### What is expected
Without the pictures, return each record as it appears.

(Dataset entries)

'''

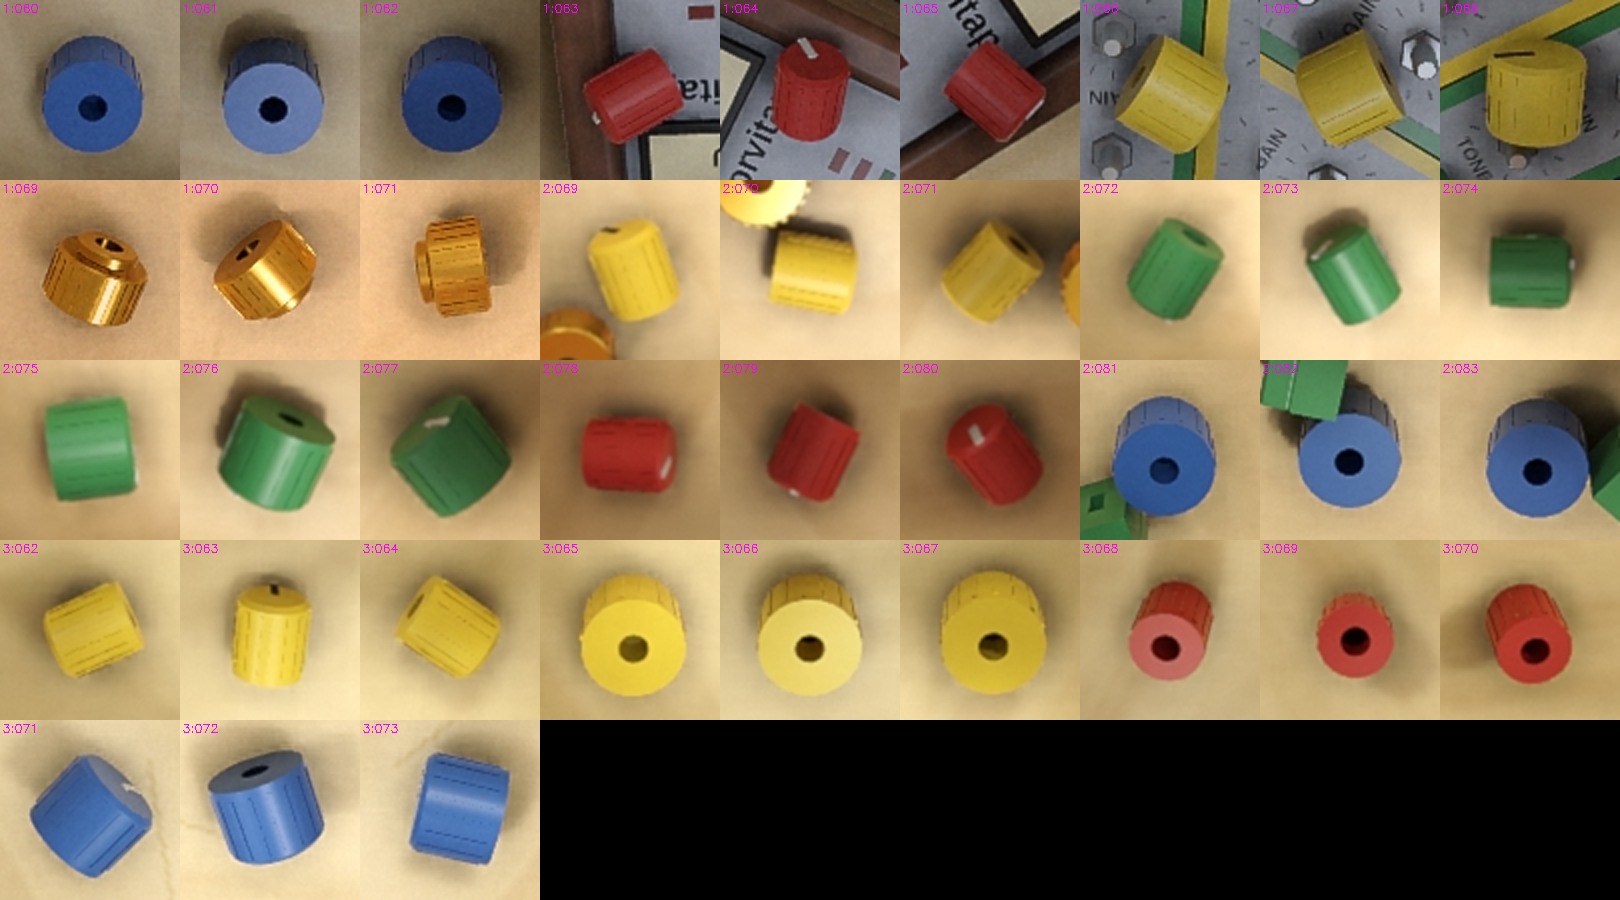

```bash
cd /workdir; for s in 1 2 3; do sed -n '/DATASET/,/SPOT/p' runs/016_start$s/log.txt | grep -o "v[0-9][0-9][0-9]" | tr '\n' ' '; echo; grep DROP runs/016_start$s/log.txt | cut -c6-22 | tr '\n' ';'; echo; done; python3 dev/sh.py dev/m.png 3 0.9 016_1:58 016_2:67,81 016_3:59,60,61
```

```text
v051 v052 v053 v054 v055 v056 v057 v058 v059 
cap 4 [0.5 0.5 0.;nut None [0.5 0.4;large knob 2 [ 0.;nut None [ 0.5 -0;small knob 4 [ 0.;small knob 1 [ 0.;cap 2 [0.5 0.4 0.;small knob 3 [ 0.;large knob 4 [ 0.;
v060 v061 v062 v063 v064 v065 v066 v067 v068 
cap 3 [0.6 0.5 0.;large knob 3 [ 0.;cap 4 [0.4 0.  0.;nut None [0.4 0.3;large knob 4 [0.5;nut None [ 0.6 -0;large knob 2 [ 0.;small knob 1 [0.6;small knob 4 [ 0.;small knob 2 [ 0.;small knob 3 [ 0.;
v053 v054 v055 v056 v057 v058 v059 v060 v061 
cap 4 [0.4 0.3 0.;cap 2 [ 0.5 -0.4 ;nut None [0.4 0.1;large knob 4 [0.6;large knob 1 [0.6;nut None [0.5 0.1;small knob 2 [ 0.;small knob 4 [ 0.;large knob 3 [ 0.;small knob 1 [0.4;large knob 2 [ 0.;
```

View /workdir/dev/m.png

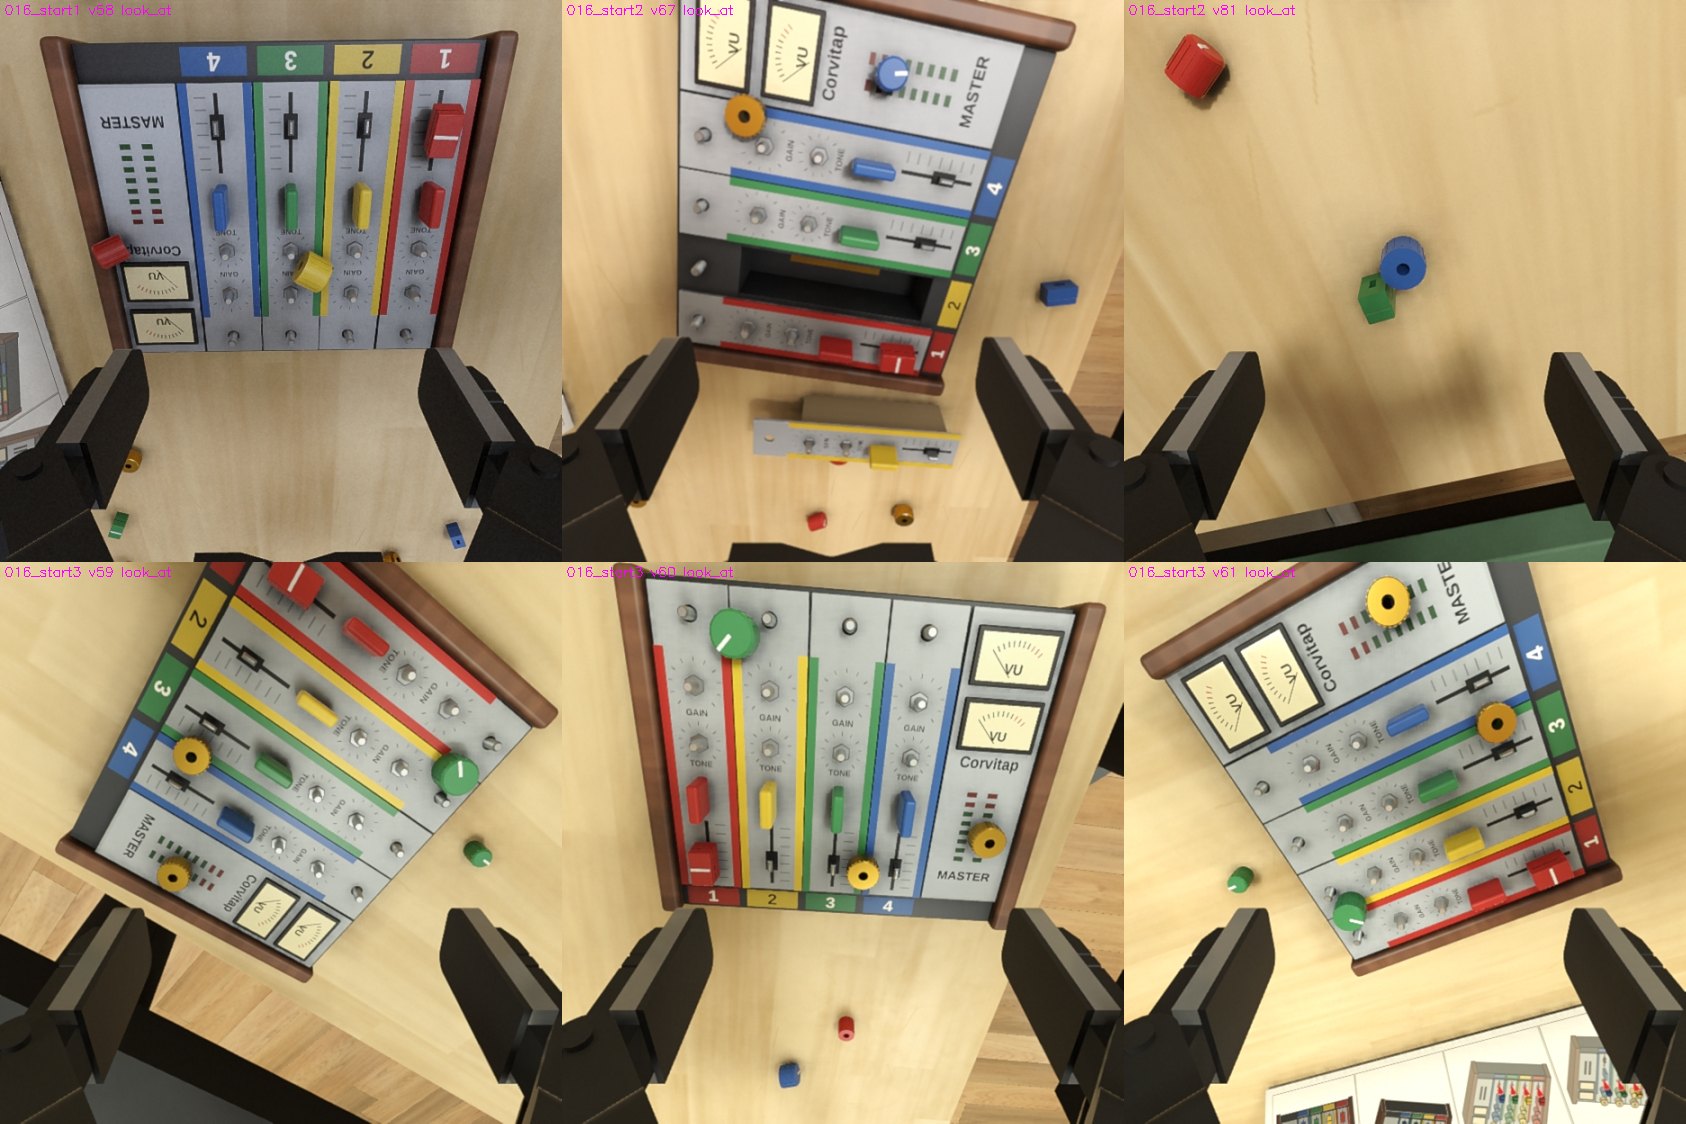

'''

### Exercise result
```bash
cd /workdir; for s in 1 2 3; do sed -n '/DATASET/,/SPOT/p' runs/016_start$s/log.txt | grep -o "v[0-9][0-9][0-9]" | tr '\n' ' '; echo; grep DROP runs/016_start$s/log.txt | cut -c6-22 | tr '\n' ';'; echo; done; python3 dev/sh.py dev/m.png 3 0.9 016_1:58 016_2:67,81 016_3:59,60,61
```

```text
v051 v052 v053 v054 v055 v056 v057 v058 v059 
cap 4 [0.5 0.5 0.;nut None [0.5 0.4;large knob 2 [ 0.;nut None [ 0.5 -0;small knob 4 [ 0.;small knob 1 [ 0.;cap 2 [0.5 0.4 0.;small knob 3 [ 0.;large knob 4 [ 0.;
v060 v061 v062 v063 v064 v065 v066 v067 v068 
cap 3 [0.6 0.5 0.;large knob 3 [ 0.;cap 4 [0.4 0.  0.;nut None [0.4 0.3;large knob 4 [0.5;nut None [ 0.6 -0;large knob 2 [ 0.;small knob 1 [0.6;small knob 4 [ 0.;small knob 2 [ 0.;small knob 3 [ 0.;
v053 v054 v055 v056 v057 v058 v059 v060 v061 
cap 4 [0.4 0.3 0.;cap 2 [ 0.5 -0.4 ;nut None [0.4 0.1;large knob 4 [0.6;large knob 1 [0.6;nut None [0.5 0.1;small knob 2 [ 0.;small knob 4 [ 0.;large knob 3 [ 0.;small knob 1 [0.4;large knob 2 [ 0.;
```

View /workdir/dev/m.png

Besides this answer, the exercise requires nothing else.